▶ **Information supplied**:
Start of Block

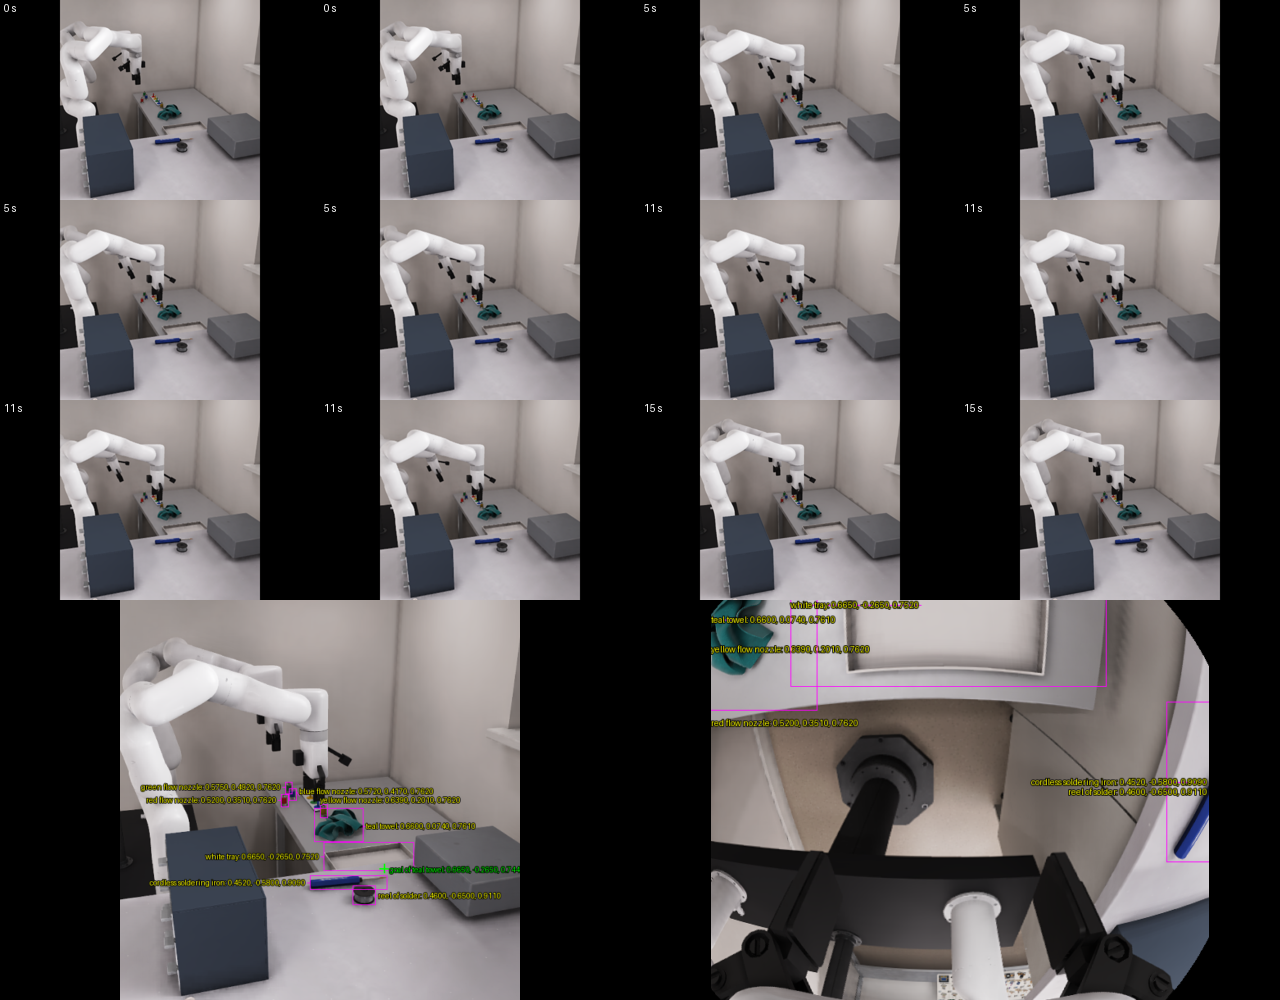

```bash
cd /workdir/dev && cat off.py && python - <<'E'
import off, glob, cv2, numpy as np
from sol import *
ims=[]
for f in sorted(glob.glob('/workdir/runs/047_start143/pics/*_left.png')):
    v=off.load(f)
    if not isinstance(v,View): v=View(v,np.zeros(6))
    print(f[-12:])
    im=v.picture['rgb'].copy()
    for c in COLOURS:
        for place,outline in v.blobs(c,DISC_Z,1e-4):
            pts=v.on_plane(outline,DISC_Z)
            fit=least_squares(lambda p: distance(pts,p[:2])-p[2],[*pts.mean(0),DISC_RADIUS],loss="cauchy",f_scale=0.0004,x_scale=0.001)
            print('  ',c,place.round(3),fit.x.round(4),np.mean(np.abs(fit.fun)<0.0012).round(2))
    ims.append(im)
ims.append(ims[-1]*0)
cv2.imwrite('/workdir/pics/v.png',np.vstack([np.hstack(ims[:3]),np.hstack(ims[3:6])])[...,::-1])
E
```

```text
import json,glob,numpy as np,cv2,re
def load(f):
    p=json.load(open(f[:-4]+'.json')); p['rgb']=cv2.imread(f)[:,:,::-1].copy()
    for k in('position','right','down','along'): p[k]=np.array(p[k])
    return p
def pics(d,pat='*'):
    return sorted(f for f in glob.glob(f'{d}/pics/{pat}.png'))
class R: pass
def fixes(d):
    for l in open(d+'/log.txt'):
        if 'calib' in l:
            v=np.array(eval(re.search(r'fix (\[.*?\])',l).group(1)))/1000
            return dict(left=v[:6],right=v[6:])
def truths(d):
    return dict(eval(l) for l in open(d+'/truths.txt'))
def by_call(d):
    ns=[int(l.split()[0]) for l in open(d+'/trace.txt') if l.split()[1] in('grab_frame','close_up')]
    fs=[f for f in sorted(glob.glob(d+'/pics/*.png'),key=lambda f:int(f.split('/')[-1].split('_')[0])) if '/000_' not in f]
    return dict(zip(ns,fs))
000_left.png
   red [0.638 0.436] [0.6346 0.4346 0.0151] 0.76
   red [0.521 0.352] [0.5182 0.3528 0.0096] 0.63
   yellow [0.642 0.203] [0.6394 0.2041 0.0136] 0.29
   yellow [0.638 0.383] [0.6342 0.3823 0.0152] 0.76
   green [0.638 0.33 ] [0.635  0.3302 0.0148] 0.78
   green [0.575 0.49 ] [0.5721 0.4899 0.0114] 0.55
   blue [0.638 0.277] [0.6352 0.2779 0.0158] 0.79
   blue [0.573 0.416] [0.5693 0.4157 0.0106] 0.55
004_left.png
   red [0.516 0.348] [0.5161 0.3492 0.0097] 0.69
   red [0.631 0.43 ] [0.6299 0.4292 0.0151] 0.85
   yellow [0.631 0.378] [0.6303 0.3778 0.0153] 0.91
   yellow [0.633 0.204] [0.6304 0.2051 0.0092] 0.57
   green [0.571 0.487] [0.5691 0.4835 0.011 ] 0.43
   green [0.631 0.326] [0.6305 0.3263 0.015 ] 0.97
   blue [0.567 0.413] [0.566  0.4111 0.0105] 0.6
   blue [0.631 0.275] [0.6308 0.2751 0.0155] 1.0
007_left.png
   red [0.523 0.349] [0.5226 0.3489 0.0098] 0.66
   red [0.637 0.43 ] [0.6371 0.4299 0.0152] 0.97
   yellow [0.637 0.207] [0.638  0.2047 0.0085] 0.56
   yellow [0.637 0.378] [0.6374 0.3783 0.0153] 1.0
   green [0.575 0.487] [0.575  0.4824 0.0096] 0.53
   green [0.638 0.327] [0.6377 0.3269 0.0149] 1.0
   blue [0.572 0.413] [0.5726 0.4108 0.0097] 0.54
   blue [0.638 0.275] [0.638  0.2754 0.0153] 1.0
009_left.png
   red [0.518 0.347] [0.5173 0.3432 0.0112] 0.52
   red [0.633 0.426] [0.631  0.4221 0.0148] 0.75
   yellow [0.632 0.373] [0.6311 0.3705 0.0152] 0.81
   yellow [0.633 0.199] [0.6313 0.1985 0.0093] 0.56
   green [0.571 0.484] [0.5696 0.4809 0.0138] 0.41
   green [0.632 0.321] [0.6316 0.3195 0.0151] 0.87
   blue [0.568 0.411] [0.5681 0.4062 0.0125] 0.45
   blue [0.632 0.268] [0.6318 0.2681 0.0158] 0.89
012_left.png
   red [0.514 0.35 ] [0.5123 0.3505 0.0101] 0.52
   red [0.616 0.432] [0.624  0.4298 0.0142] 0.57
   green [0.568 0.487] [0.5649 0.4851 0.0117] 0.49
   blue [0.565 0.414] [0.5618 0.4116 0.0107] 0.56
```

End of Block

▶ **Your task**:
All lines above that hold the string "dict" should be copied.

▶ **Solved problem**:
            return dict(left=v[:6],right=v[6:])
    return dict(eval(l) for l in open(d+'/truths.txt'))
    return dict(zip(ns,fs))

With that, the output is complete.